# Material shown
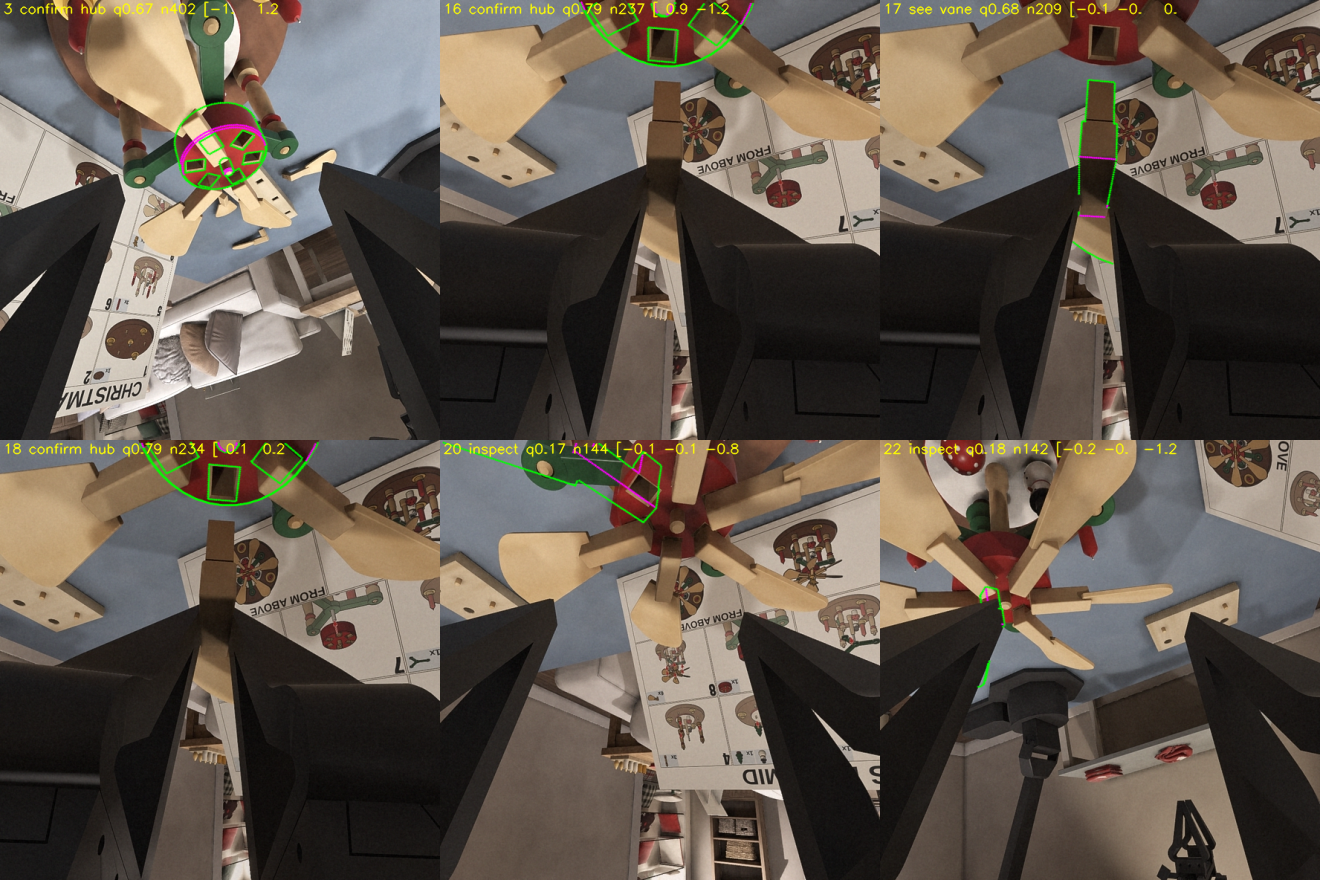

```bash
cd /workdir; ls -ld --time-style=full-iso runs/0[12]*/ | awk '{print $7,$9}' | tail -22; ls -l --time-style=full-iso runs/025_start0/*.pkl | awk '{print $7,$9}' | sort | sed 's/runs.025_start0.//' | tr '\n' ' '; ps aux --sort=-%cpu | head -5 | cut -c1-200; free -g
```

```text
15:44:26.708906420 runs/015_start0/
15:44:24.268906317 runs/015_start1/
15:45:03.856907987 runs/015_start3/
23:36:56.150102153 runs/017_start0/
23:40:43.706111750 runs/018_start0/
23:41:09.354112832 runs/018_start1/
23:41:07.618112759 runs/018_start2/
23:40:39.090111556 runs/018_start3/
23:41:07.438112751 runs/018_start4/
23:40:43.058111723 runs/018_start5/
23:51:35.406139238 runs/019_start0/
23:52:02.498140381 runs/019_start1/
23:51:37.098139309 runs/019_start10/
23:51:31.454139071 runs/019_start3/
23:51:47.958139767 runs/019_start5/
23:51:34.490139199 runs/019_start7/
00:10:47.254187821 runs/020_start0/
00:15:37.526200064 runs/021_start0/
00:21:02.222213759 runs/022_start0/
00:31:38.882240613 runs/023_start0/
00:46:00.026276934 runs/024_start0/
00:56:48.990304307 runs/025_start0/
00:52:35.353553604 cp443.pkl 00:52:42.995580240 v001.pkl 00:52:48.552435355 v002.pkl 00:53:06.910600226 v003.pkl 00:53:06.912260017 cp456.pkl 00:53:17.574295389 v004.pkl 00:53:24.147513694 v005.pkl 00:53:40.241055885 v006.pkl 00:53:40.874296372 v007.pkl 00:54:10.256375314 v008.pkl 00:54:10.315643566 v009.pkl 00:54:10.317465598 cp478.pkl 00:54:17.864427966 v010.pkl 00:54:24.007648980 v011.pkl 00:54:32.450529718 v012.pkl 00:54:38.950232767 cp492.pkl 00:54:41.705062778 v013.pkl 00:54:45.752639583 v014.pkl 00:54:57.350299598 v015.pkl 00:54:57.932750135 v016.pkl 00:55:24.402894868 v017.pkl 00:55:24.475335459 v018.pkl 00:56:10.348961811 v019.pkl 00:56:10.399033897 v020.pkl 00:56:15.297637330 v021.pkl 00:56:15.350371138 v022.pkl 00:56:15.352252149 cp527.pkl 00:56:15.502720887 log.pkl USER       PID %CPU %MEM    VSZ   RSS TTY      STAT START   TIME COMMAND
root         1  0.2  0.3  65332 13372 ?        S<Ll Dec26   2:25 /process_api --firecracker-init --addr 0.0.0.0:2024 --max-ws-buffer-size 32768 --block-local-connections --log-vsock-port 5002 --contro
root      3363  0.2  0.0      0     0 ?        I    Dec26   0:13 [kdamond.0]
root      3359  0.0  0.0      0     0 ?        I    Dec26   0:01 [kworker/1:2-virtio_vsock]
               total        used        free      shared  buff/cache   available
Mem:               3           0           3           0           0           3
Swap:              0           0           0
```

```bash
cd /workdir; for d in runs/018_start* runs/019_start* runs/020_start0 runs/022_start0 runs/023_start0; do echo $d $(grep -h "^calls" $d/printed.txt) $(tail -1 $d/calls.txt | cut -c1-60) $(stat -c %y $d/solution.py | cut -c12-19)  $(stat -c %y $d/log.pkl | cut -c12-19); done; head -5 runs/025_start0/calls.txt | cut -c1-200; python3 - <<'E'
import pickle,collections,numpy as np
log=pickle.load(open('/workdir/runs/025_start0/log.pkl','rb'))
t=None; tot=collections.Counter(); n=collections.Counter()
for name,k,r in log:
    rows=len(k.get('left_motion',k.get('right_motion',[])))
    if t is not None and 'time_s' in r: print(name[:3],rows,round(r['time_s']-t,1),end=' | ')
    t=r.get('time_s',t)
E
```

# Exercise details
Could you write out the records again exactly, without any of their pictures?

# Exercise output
```bash
cd /workdir; ls -ld --time-style=full-iso runs/0[12]*/ | awk '{print $7,$9}' | tail -22; ls -l --time-style=full-iso runs/025_start0/*.pkl | awk '{print $7,$9}' | sort | sed 's/runs.025_start0.//' | tr '\n' ' '; ps aux --sort=-%cpu | head -5 | cut -c1-200; free -g
```

```text
15:44:26.708906420 runs/015_start0/
15:44:24.268906317 runs/015_start1/
15:45:03.856907987 runs/015_start3/
23:36:56.150102153 runs/017_start0/
23:40:43.706111750 runs/018_start0/
23:41:09.354112832 runs/018_start1/
23:41:07.618112759 runs/018_start2/
23:40:39.090111556 runs/018_start3/
23:41:07.438112751 runs/018_start4/
23:40:43.058111723 runs/018_start5/
23:51:35.406139238 runs/019_start0/
23:52:02.498140381 runs/019_start1/
23:51:37.098139309 runs/019_start10/
23:51:31.454139071 runs/019_start3/
23:51:47.958139767 runs/019_start5/
23:51:34.490139199 runs/019_start7/
00:10:47.254187821 runs/020_start0/
00:15:37.526200064 runs/021_start0/
00:21:02.222213759 runs/022_start0/
00:31:38.882240613 runs/023_start0/
00:46:00.026276934 runs/024_start0/
00:56:48.990304307 runs/025_start0/
00:52:35.353553604 cp443.pkl 00:52:42.995580240 v001.pkl 00:52:48.552435355 v002.pkl 00:53:06.910600226 v003.pkl 00:53:06.912260017 cp456.pkl 00:53:17.574295389 v004.pkl 00:53:24.147513694 v005.pkl 00:53:40.241055885 v006.pkl 00:53:40.874296372 v007.pkl 00:54:10.256375314 v008.pkl 00:54:10.315643566 v009.pkl 00:54:10.317465598 cp478.pkl 00:54:17.864427966 v010.pkl 00:54:24.007648980 v011.pkl 00:54:32.450529718 v012.pkl 00:54:38.950232767 cp492.pkl 00:54:41.705062778 v013.pkl 00:54:45.752639583 v014.pkl 00:54:57.350299598 v015.pkl 00:54:57.932750135 v016.pkl 00:55:24.402894868 v017.pkl 00:55:24.475335459 v018.pkl 00:56:10.348961811 v019.pkl 00:56:10.399033897 v020.pkl 00:56:15.297637330 v021.pkl 00:56:15.350371138 v022.pkl 00:56:15.352252149 cp527.pkl 00:56:15.502720887 log.pkl USER       PID %CPU %MEM    VSZ   RSS TTY      STAT START   TIME COMMAND
root         1  0.2  0.3  65332 13372 ?        S<Ll Dec26   2:25 /process_api --firecracker-init --addr 0.0.0.0:2024 --max-ws-buffer-size 32768 --block-local-connections --log-vsock-port 5002 --contro
root      3363  0.2  0.0      0     0 ?        I    Dec26   0:13 [kdamond.0]
root      3359  0.0  0.0      0     0 ?        I    Dec26   0:01 [kworker/1:2-virtio_vsock]
               total        used        free      shared  buff/cache   available
Mem:               3           0           3           0           0           3
Swap:              0           0           0
```

```bash
cd /workdir; for d in runs/018_start* runs/019_start* runs/020_start0 runs/022_start0 runs/023_start0; do echo $d $(grep -h "^calls" $d/printed.txt) $(tail -1 $d/calls.txt | cut -c1-60) $(stat -c %y $d/solution.py | cut -c12-19)  $(stat -c %y $d/log.pkl | cut -c12-19); done; head -5 runs/025_start0/calls.txt | cut -c1-200; python3 - <<'E'
import pickle,collections,numpy as np
log=pickle.load(open('/workdir/runs/025_start0/log.pkl','rb'))
t=None; tot=collections.Counter(); n=collections.Counter()
for name,k,r in log:
    rows=len(k.get('left_motion',k.get('right_motion',[])))
    if t is not None and 'time_s' in r: print(name[:3],rows,round(r['time_s']-t,1),end=' | ')
    t=r.get('time_s',t)
E
```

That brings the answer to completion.